ESTUDO DA FLORA ANGOLANA:
UM RECORTE HISTÓRICO ANTES E DEPOIS DA INDEPEDÊNCIA
O conhecimento
tradicional, transmitido de uma geração para a seguinte ao longo de milhares de
anos, constitui uma fonte básica de informação sobre a fauna e flora do país.
Esta diversidade tem sido compreendida e valorizada pelo povo Angolano.

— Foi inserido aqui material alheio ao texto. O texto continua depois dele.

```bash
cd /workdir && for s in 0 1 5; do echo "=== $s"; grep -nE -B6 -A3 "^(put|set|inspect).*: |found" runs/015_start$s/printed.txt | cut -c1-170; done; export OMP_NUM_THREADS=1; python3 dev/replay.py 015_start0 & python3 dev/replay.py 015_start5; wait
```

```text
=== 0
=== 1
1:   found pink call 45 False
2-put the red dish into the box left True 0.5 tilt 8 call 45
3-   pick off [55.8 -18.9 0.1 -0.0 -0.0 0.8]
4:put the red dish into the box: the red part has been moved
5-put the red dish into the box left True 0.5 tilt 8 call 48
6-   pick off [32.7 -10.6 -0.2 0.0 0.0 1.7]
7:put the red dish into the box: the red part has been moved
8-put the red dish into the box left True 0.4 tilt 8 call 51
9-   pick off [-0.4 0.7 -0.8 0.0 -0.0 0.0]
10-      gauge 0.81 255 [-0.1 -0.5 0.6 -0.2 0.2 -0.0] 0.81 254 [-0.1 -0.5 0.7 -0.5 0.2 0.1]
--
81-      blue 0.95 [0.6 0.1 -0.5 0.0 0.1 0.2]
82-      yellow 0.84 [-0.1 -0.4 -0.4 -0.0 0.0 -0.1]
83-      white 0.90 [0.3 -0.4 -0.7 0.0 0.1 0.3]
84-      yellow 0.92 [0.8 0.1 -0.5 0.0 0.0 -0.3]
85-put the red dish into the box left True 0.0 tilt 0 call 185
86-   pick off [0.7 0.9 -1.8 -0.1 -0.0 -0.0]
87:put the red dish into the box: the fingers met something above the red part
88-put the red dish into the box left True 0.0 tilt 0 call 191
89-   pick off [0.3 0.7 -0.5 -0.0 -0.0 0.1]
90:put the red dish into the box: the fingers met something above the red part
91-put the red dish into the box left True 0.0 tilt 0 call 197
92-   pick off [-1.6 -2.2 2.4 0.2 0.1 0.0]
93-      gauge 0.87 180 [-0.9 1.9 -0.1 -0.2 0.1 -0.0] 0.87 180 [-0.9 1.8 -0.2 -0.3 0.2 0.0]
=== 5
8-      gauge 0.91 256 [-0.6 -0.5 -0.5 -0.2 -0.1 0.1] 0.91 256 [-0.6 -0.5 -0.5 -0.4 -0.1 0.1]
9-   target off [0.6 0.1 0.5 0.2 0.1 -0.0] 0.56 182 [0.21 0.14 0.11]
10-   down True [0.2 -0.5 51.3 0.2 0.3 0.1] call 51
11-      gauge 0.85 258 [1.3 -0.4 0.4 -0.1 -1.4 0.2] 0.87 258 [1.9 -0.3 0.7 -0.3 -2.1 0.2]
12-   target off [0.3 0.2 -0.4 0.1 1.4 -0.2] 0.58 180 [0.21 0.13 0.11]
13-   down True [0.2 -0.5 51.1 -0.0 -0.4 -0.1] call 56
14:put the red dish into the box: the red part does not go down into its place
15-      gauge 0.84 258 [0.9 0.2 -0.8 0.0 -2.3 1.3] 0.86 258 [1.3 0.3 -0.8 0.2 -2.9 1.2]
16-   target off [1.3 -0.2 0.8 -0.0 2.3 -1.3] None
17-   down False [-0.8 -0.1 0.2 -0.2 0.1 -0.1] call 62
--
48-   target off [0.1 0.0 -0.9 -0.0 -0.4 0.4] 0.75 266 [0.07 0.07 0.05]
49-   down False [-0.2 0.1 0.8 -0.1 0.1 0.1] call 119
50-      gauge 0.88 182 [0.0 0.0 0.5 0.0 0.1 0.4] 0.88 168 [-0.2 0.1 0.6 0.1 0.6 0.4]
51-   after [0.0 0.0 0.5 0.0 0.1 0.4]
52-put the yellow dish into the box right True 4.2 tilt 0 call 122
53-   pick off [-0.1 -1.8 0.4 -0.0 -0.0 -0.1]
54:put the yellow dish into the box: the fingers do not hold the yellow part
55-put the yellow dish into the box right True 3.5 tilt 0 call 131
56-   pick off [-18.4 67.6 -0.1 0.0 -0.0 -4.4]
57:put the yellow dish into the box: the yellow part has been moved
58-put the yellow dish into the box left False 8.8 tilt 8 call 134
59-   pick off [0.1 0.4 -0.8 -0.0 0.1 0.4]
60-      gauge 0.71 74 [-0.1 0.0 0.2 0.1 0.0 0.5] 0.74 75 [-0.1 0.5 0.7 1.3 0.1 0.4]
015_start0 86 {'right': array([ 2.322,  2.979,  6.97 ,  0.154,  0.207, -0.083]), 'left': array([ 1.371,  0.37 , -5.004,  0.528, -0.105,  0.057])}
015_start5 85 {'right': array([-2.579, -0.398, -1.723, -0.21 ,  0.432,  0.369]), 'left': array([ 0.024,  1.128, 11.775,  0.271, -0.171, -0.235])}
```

Figueiredo, E. & Smith, G.F. 2008
Angola é o segundo maior país da África
sub-Sahariana e possui uma superfície territorial de 1.246.700 Km2,
sendo considerada um dos países mais ricos em biodiversidade dentro do
continente africano e um dos mais importantes centros de endemismo da região
Austral da África tropical.
A excepcional
biodiversidade em Angola deve-se à combinação de um certo número de factores: a
vasta dimensão do país, a sua posição geográfica inter-tropical, a variação em
altitude e o tipo de biomas. A resultante diversidade climática, combinada com
igual variabilidade geológica e de solos, contribuíram para a formação de zonas
bioclimáticas que compreendem desde a densa floresta tropical até à ausência de
vegetação no deserto. Estes diferentes habitats favorecem um elevado nível de
diversidade biológica (MINUA, 2005a).
Segundo o IUCN, em 1992 existiam no país
aproximadamente 8.000 espécies de
plantas, das quais 1 260 são endémicas (o que torna Angola o segundo país de
África com mais plantas endémicas)(Stuart & Adams, 1990; Moreira, I. 2006).
Grande parte destas espécies encontram-se concentradas em regiões montanhosas a
mais de 2000 m de altitude como é o caso do Morro do Moco na província do
Huambo que detém a maior área remanescente da conhecida floresta afromontana em
Angola, reduzida actualmente a um máximo de 200 ha (Olmos, et al. 2008).
Em relação aos animais regista-se 275 espécies de
grandes mamíferos registradas, 26 espécies de antílopes (entre eles a palanca
negra gigante), 915 espécies de avifauna catalogadas, 15 espécies de morcegos
frutívoros catalogadas, 19 espécies endêmicas de anfíbios e 266 peixes de água doce.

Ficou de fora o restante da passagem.